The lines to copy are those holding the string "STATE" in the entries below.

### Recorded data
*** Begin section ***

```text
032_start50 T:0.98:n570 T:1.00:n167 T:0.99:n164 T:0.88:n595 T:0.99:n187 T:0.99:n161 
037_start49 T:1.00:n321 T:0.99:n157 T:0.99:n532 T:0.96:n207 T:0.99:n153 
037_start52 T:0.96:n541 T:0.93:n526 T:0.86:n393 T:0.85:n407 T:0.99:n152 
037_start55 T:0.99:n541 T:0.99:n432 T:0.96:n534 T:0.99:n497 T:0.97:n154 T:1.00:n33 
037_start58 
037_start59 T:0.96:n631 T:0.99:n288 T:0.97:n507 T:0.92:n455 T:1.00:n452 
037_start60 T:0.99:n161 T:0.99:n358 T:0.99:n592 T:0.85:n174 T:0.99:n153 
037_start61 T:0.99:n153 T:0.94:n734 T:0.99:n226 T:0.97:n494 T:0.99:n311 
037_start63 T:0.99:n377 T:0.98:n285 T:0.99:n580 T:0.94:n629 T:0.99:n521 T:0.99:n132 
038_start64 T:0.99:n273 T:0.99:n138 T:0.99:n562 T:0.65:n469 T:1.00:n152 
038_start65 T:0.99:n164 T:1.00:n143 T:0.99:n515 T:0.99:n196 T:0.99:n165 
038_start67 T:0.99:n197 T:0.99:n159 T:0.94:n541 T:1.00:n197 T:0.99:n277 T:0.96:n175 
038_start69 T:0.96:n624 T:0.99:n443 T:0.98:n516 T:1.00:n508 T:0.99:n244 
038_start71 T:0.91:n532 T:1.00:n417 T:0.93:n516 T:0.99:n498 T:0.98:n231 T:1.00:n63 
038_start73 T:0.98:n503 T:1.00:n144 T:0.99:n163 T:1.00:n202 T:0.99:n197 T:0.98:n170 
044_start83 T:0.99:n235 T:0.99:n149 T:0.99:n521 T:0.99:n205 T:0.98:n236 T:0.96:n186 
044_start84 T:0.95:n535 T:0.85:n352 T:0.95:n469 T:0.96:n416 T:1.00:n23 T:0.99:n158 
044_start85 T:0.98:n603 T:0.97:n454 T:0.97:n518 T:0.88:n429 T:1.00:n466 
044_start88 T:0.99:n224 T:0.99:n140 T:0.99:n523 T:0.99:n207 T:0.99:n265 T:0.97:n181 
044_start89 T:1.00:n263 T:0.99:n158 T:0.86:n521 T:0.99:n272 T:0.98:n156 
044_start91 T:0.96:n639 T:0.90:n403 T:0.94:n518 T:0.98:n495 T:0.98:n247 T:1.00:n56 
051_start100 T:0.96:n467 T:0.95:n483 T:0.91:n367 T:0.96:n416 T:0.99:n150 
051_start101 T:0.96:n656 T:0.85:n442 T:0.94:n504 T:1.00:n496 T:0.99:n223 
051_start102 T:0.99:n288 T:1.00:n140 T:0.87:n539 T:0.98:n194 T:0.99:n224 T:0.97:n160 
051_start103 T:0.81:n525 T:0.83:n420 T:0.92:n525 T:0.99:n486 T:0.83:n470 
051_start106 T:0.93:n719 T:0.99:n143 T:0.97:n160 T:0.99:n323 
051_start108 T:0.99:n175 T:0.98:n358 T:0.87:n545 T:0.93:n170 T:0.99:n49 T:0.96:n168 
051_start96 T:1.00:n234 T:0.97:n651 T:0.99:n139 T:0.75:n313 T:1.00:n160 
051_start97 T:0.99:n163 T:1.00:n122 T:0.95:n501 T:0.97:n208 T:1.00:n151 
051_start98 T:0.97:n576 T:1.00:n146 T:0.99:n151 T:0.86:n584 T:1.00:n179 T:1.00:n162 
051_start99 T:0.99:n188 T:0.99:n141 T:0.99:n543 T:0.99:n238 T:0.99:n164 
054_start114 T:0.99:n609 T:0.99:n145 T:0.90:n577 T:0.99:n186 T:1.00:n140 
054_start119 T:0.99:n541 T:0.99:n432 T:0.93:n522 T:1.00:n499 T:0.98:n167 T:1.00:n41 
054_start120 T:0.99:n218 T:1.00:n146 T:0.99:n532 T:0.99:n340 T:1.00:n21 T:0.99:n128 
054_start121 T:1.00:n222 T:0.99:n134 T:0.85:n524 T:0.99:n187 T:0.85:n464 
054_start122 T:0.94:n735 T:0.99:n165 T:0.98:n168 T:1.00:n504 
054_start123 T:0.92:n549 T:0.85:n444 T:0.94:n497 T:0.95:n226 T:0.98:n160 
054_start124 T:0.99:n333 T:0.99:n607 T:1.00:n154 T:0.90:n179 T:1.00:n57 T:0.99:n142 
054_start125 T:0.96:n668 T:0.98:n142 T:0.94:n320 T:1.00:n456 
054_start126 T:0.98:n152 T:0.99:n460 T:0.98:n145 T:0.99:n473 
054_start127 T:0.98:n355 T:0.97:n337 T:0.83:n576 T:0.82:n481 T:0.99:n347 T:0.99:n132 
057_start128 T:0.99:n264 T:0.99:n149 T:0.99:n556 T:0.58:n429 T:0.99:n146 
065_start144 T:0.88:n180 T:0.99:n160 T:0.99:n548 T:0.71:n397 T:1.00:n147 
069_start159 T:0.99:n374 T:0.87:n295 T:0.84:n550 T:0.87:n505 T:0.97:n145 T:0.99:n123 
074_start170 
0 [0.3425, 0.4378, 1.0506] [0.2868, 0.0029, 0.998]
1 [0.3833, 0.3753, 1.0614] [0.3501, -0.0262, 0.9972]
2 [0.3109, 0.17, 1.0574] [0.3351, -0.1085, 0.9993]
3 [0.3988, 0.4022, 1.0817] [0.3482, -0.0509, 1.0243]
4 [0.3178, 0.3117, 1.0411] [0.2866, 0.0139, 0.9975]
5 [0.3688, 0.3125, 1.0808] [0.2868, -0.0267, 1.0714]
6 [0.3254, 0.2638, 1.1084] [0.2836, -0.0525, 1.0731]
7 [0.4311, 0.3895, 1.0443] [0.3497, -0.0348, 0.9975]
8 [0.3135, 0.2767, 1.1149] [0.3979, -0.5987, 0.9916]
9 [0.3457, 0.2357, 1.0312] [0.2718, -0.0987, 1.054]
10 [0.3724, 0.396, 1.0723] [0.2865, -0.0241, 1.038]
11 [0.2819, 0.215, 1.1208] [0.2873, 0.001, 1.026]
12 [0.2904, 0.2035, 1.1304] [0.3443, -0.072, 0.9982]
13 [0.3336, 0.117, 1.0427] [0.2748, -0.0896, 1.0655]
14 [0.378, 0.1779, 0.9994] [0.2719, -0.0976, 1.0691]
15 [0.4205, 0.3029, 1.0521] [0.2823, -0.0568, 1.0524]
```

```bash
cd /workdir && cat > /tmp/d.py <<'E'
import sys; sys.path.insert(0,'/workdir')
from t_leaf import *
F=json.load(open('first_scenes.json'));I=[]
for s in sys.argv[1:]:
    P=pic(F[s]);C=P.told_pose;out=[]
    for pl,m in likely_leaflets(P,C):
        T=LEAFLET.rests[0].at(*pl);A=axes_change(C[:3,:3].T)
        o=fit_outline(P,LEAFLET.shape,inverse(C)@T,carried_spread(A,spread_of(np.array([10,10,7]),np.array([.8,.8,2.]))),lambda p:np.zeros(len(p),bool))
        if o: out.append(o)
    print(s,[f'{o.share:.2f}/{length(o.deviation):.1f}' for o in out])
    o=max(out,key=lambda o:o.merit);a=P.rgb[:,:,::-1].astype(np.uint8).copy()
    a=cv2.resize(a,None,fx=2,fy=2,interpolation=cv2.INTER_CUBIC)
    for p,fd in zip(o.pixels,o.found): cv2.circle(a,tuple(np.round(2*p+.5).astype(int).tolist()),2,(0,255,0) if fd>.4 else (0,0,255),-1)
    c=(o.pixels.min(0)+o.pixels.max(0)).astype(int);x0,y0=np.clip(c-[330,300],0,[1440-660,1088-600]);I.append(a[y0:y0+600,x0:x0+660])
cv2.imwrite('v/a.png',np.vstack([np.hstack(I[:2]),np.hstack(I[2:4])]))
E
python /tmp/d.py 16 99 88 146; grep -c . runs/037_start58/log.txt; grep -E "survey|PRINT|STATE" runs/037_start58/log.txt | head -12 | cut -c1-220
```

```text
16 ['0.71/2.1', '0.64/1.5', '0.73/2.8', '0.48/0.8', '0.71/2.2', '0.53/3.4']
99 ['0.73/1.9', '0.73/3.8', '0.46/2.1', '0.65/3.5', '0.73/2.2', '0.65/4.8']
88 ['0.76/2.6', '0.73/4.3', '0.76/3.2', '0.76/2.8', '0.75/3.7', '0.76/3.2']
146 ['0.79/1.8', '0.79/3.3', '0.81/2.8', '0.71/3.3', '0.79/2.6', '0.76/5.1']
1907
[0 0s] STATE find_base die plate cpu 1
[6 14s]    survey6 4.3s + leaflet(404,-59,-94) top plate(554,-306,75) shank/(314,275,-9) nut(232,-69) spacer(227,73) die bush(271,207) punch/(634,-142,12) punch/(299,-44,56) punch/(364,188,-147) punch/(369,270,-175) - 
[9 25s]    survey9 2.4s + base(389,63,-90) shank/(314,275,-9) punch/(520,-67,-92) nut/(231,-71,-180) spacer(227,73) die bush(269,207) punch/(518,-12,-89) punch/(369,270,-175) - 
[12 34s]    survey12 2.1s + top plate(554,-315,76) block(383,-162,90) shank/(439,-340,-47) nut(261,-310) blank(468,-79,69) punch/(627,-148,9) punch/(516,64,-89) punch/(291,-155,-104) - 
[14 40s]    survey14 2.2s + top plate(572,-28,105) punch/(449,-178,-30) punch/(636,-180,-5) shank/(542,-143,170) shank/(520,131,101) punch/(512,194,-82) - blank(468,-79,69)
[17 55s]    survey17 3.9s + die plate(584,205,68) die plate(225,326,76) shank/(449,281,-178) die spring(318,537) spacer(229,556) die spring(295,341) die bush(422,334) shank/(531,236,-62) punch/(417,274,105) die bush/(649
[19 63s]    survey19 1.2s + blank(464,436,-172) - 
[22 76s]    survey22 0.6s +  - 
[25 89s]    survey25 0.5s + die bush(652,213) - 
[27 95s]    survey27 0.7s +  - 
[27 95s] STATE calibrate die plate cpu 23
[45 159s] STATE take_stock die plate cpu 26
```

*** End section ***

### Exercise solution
python /tmp/d.py 16 99 88 146; grep -c . runs/037_start58/log.txt; grep -E "survey|PRINT|STATE" runs/037_start58/log.txt | head -12 | cut -c1-220
[0 0s] STATE find_base die plate cpu 1
[27 95s] STATE calibrate die plate cpu 23
[45 159s] STATE take_stock die plate cpu 26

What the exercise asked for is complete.